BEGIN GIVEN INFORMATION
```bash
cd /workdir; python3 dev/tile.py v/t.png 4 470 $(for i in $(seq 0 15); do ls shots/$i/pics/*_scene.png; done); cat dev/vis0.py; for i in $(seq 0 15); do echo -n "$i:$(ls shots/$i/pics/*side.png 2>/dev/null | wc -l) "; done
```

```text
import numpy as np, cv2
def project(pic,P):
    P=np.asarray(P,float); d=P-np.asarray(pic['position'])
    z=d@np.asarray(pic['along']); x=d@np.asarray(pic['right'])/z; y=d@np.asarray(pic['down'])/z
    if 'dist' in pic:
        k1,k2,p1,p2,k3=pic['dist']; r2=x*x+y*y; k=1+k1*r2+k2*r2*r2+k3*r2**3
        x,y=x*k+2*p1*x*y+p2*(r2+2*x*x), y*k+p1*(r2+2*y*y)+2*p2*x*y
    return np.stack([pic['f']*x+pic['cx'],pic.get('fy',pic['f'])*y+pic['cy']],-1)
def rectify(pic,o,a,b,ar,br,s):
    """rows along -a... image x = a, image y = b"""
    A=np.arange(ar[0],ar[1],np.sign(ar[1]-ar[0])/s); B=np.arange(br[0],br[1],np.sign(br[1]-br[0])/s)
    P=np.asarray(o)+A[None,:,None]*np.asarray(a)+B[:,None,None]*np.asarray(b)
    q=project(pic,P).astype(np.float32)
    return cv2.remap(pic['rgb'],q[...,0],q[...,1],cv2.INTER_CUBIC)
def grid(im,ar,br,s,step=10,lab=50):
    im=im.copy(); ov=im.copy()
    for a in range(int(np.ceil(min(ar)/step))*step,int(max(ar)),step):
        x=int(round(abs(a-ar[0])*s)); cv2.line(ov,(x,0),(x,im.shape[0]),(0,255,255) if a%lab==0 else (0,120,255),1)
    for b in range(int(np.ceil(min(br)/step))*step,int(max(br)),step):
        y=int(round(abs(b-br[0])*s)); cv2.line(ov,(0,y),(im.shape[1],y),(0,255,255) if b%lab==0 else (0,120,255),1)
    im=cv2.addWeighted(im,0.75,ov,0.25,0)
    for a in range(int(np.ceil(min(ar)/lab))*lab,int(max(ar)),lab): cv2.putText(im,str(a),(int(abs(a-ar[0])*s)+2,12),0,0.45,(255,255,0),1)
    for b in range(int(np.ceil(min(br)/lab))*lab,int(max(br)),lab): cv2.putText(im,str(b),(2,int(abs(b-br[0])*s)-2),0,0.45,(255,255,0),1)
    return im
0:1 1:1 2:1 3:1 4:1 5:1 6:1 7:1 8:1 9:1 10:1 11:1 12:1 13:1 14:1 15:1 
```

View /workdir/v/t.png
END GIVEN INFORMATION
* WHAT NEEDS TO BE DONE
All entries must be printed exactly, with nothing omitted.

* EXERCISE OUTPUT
```bash
cd /workdir; python3 dev/tile.py v/t.png 4 470 $(for i in $(seq 0 15); do ls shots/$i/pics/*_scene.png; done); cat dev/vis0.py; for i in $(seq 0 15); do echo -n "$i:$(ls shots/$i/pics/*side.png 2>/dev/null | wc -l) "; done
```

```text
import numpy as np, cv2
def project(pic,P):
    P=np.asarray(P,float); d=P-np.asarray(pic['position'])
    z=d@np.asarray(pic['along']); x=d@np.asarray(pic['right'])/z; y=d@np.asarray(pic['down'])/z
    if 'dist' in pic:
        k1,k2,p1,p2,k3=pic['dist']; r2=x*x+y*y; k=1+k1*r2+k2*r2*r2+k3*r2**3
        x,y=x*k+2*p1*x*y+p2*(r2+2*x*x), y*k+p1*(r2+2*y*y)+2*p2*x*y
    return np.stack([pic['f']*x+pic['cx'],pic.get('fy',pic['f'])*y+pic['cy']],-1)
def rectify(pic,o,a,b,ar,br,s):
    """rows along -a... image x = a, image y = b"""
    A=np.arange(ar[0],ar[1],np.sign(ar[1]-ar[0])/s); B=np.arange(br[0],br[1],np.sign(br[1]-br[0])/s)
    P=np.asarray(o)+A[None,:,None]*np.asarray(a)+B[:,None,None]*np.asarray(b)
    q=project(pic,P).astype(np.float32)
    return cv2.remap(pic['rgb'],q[...,0],q[...,1],cv2.INTER_CUBIC)
def grid(im,ar,br,s,step=10,lab=50):
    im=im.copy(); ov=im.copy()
    for a in range(int(np.ceil(min(ar)/step))*step,int(max(ar)),step):
        x=int(round(abs(a-ar[0])*s)); cv2.line(ov,(x,0),(x,im.shape[0]),(0,255,255) if a%lab==0 else (0,120,255),1)
    for b in range(int(np.ceil(min(br)/step))*step,int(max(br)),step):
        y=int(round(abs(b-br[0])*s)); cv2.line(ov,(0,y),(im.shape[1],y),(0,255,255) if b%lab==0 else (0,120,255),1)
    im=cv2.addWeighted(im,0.75,ov,0.25,0)
    for a in range(int(np.ceil(min(ar)/lab))*lab,int(max(ar)),lab): cv2.putText(im,str(a),(int(abs(a-ar[0])*s)+2,12),0,0.45,(255,255,0),1)
    for b in range(int(np.ceil(min(br)/lab))*lab,int(max(br)),lab): cv2.putText(im,str(b),(2,int(abs(b-br[0])*s)-2),0,0.45,(255,255,0),1)
    return im
0:1 1:1 2:1 3:1 4:1 5:1 6:1 7:1 8:1 9:1 10:1 11:1 12:1 13:1 14:1 15:1 
```

View /workdir/v/t.png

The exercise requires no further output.